Thanks a lot, Floz. Next time, leave them in the bloody car park.’

Floz burst into laughter.

‘You think it’s funny, Floz Cherrydale,’ said Juliet. ‘Just you wait until you’re in A and E getting unpoisoned.’

 
Chapter 39

Despite Juliet’s exaggerated and pretend dread of the Sunday dinner to come, Floz was really looking forward to it. It would take her mind away from Nick and how he was.
Eleven days since his last email. But her daydreams had been full of him and so easy to slip into. In them they lived together in a log cabin at the side of a lake. She was tapping on a laptop, he
was fishing and they would eat the catch on a table outside on a porch on nights lit by a large bone-white moon. She thought about him pulling her onto the bed and kissing her till her
nerve-endings were on fire. And he would say, ‘I love you,’ and she would feel that he meant it.
His constant ‘if only’, as he was hers
.

Juliet crossed herself with her right hand before she pushed open the front door to 1, Rosehip Gardens.

‘If I die because of my mother’s cooking, Floz, I’ll come back and haunt you,’ she said.

‘Don’t be daft,’ laughed Floz, as she followed Juliet inside.

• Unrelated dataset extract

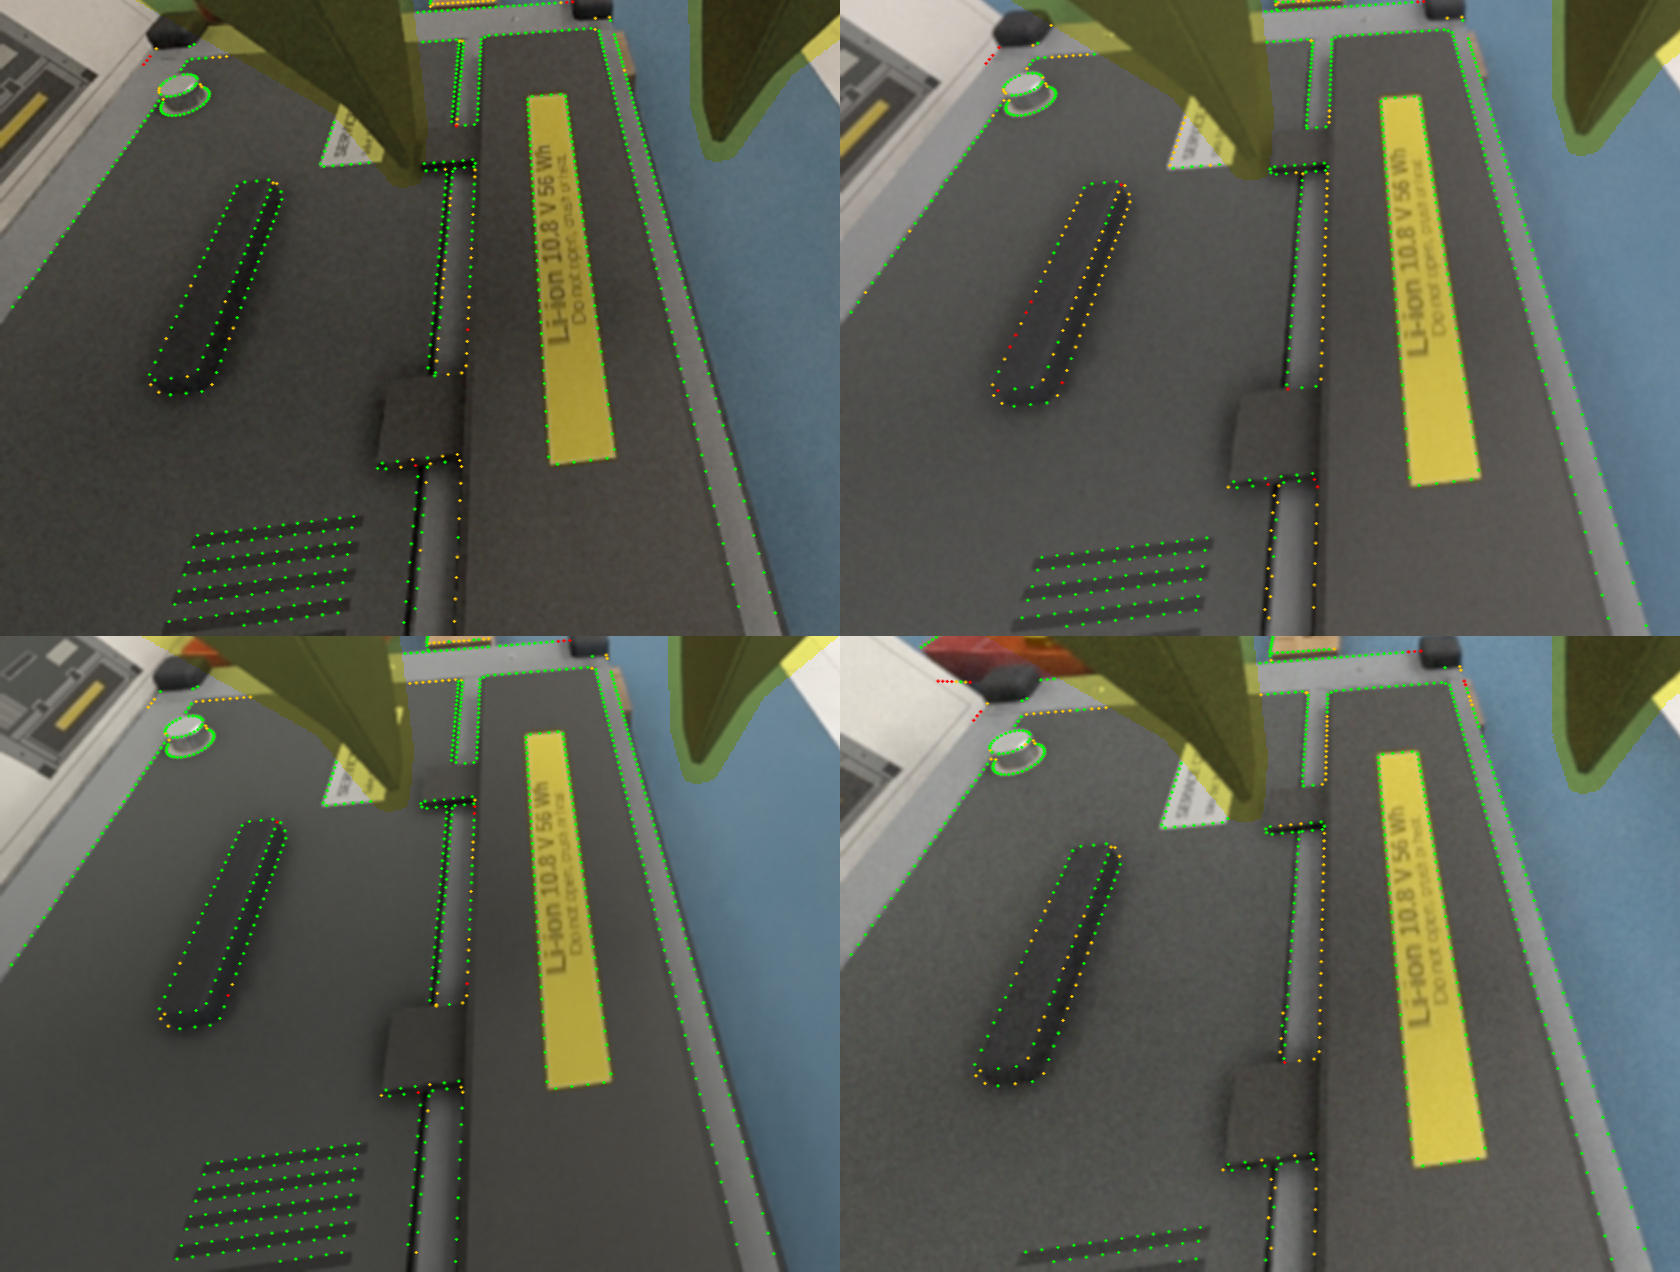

A pleasant smell of a roast dinner in progress greeted them.

‘Hellooo,’ said Perry, greeting them both with a kiss. ‘You’re the first here. I’ve just seen Steve’s car pass, so he’ll have gone for Guy.’

Floz’s heart jumped in her chest. So Guy was coming too then? What was it about that man that did funny things to the rhythm of her heartbeat?

‘What was up with the car in the end, Dad?’ asked Juliet.

‘Alternator,’ replied Perry. ‘Guy and Steve got it sorted for me.’

‘Does your mum know about you and Steve?’ whispered Floz.

‘What, that we’re not in a relationship but just having wild sex? Er, no, Floz,’ Juliet whispered back with an Elvis lip.

‘Ah, fair point,’ said Floz, who wanted to add, ‘Just sex, my eye.’ There was genuine affection between Steve and Juliet. Any idiot could see that.